The hospital today is organised on the twin lean principles of “flow” and “quality”. Doctors and nurses used to keep a professional distance from each other. Now they work (and sit) together in teams. (Goran Ornung, a doctor, likens the teams to workers in Formula One pit stops.) In the old days people concentrated solely on their field of medical expertise. Now they are all responsible for suggesting operational improvements as well.
One innovation involved buying a roll of yellow tape. Staff used to waste precious time looking for defibrillator machines and the like. Then someone suggested marking a spot on the floor with yellow tape and insisting that the machines were always kept there. Other ideas are equally low-tech. Teams use a series of magnetic dots to keep track of each patient’s progress and which beds are free. They discharge patients throughout the day rather than in one batch, so that they can easily find a taxi.
St Goran’s is the medical equivalent of a budget airline. There are four to six patients to a room. The decor is institutional. Everything is done to “maximise throughput”. The aim is to give taxpayers value for money. Hospitals should not be in the hotel business, the argument goes. St Goran’s has reduced waiting times by increasing throughput. It has also reduced each patient’s likelihood of picking up an infection. However, scrimping on hotel services means that it has to invest in preparing patients for admission and providing support after they are released.
The hospital has helped to change the way Swedes receive health care. Ms Wallgren likens it to a hare that sets the pace of a dog race. The hare can run fast because its staff think of themselves as part of a team, and because managers emphasise collective learning. But St Goran’s is also a symptom of a wider change.
Sweden has gone further than any other European country in embracing the purchaser-provider split—that is, in using government money to buy public services from whichever providers, public or private, offer the best combination of price and quality. Private firms provide 20% of public hospital care in Sweden and 30% of public primary care. Both the public and private sectors are obsessed with lean management; they realise that a high-cost country such as Sweden must make the best use of its resources.

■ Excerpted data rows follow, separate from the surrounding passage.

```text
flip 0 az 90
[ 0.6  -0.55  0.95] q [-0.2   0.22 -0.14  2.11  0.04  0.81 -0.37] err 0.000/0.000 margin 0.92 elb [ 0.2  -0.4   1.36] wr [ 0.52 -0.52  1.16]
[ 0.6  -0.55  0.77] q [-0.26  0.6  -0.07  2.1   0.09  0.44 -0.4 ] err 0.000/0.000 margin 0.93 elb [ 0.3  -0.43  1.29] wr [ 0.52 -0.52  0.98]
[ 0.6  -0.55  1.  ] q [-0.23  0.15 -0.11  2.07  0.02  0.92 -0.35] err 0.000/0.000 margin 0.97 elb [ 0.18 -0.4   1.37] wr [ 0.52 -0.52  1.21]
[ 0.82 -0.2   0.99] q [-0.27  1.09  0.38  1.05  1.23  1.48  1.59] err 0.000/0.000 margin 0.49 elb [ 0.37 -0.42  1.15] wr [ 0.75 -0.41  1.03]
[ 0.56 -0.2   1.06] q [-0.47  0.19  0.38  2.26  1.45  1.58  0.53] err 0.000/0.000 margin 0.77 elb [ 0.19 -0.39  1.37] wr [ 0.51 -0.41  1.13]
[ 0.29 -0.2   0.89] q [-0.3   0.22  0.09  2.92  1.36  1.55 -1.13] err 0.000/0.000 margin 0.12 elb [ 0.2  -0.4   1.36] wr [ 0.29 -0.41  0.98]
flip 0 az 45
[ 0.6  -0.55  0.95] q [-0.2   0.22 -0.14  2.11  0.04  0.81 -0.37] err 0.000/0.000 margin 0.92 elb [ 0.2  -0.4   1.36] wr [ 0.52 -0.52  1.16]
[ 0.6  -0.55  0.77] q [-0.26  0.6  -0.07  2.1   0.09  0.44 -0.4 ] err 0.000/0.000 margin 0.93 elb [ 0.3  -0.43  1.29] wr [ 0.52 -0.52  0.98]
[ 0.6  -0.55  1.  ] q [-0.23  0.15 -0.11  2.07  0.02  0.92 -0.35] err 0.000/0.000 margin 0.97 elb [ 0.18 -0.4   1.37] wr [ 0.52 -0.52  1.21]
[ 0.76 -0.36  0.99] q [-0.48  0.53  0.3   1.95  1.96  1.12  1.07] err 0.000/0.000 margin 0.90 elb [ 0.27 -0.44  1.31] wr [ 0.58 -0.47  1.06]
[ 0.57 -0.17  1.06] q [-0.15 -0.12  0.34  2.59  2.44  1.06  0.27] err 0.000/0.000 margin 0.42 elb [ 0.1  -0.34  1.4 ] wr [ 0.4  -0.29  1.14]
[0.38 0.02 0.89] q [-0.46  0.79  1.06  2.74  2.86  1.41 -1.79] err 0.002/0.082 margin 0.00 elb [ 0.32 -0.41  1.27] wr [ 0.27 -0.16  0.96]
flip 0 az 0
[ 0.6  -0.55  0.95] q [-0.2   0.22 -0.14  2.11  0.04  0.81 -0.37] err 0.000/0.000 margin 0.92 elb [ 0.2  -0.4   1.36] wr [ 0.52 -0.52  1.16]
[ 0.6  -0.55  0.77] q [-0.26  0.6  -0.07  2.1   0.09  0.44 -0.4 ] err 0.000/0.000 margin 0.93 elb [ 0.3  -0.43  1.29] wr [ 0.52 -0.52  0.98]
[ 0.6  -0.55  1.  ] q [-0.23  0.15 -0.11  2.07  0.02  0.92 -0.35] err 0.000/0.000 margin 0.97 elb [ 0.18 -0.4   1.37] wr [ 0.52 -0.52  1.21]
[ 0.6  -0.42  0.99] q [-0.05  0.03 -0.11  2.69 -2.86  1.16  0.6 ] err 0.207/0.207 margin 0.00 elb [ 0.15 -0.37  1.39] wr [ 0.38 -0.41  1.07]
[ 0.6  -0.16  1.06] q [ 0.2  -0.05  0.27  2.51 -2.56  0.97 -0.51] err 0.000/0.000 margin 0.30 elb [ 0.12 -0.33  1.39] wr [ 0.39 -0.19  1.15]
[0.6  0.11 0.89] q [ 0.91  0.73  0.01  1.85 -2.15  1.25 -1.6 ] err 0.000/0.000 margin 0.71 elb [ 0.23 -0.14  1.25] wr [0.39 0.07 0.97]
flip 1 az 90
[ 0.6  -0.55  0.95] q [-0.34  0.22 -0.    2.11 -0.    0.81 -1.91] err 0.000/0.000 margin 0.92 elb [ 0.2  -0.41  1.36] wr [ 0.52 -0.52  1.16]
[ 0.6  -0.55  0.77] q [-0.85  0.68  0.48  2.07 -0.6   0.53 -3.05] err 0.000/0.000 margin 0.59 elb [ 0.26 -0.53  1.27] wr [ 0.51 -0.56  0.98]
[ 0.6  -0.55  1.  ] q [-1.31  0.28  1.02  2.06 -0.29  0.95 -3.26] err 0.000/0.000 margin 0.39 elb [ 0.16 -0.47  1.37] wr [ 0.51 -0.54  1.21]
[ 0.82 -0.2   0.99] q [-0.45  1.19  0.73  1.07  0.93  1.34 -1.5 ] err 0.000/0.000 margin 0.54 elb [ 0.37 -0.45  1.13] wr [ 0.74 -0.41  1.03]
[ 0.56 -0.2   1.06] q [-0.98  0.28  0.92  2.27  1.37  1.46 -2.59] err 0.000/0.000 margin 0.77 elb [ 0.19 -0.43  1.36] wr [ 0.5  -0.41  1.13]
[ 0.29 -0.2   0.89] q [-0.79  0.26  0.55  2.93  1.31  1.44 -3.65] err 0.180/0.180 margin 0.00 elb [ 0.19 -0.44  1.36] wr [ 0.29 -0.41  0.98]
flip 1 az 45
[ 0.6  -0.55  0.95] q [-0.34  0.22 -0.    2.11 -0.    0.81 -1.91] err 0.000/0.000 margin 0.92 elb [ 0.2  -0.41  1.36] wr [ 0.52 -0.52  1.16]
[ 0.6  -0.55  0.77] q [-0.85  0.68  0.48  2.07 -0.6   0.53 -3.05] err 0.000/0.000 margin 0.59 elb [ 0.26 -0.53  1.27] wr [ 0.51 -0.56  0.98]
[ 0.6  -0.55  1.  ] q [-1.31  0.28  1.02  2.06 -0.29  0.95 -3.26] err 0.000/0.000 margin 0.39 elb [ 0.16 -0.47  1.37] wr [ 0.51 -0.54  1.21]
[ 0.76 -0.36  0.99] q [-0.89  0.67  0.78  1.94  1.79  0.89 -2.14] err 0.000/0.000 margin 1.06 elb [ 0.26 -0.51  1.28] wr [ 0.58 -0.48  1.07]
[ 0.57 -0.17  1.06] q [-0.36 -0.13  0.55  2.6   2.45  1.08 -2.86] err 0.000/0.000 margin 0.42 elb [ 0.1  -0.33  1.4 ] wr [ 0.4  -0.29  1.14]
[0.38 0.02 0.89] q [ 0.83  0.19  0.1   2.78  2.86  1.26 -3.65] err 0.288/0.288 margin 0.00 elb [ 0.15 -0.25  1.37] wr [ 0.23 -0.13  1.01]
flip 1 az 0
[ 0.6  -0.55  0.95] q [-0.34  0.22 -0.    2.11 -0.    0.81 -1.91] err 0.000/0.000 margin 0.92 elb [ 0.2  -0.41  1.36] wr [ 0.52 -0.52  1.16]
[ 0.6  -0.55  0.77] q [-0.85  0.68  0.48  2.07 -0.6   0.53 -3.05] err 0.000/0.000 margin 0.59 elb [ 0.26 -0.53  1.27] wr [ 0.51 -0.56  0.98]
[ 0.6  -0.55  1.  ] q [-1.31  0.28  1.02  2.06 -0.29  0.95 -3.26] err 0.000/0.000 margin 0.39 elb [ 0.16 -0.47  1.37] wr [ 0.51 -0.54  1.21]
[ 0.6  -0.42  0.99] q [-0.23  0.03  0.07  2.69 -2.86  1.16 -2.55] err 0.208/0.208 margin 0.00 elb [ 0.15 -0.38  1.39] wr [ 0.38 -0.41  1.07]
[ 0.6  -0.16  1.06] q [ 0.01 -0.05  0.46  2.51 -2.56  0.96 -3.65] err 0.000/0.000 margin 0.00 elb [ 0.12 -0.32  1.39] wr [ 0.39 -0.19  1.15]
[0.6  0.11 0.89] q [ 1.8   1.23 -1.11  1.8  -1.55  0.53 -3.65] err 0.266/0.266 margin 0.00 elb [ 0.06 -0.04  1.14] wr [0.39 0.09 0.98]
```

Spreading efficiency will not be easy, however. Europeans instinctively recoil from private companies making money from health care. British placards protest against modest reforms with pictures of fat cats helping the health minister to disembowel a patient labelled “NHS” (National Health Service). Even in Sweden, the mood has grown more hostile since some private-equity companies were embroiled in scandals at nursing homes.
The public-health business is hardly alluring for investors, either. Cash-strapped European governments are striking hard bargains. Leif Karnstrom, a senior figure at Stockholm County Council, is excited about a new system of “outcome-based health care” that allows him to claim his money back if providers perform poorly. Most people in the private-equity business think there are easier ways to make money than taking over bits of the state.
This is a pity. Private health-care companies have several advantages over public organisations. They have more incentive to make services more efficient, since they typically keep some of the savings. They are better at persuading their employees to adopt new ideas. And they are better at spreading new ideas across borders. Europe should be proud of its public-health services. But if it wants them still to be affordable in the future, it should allow more private companies into the mix. (From the May 18th 2013 edition of The Economist.)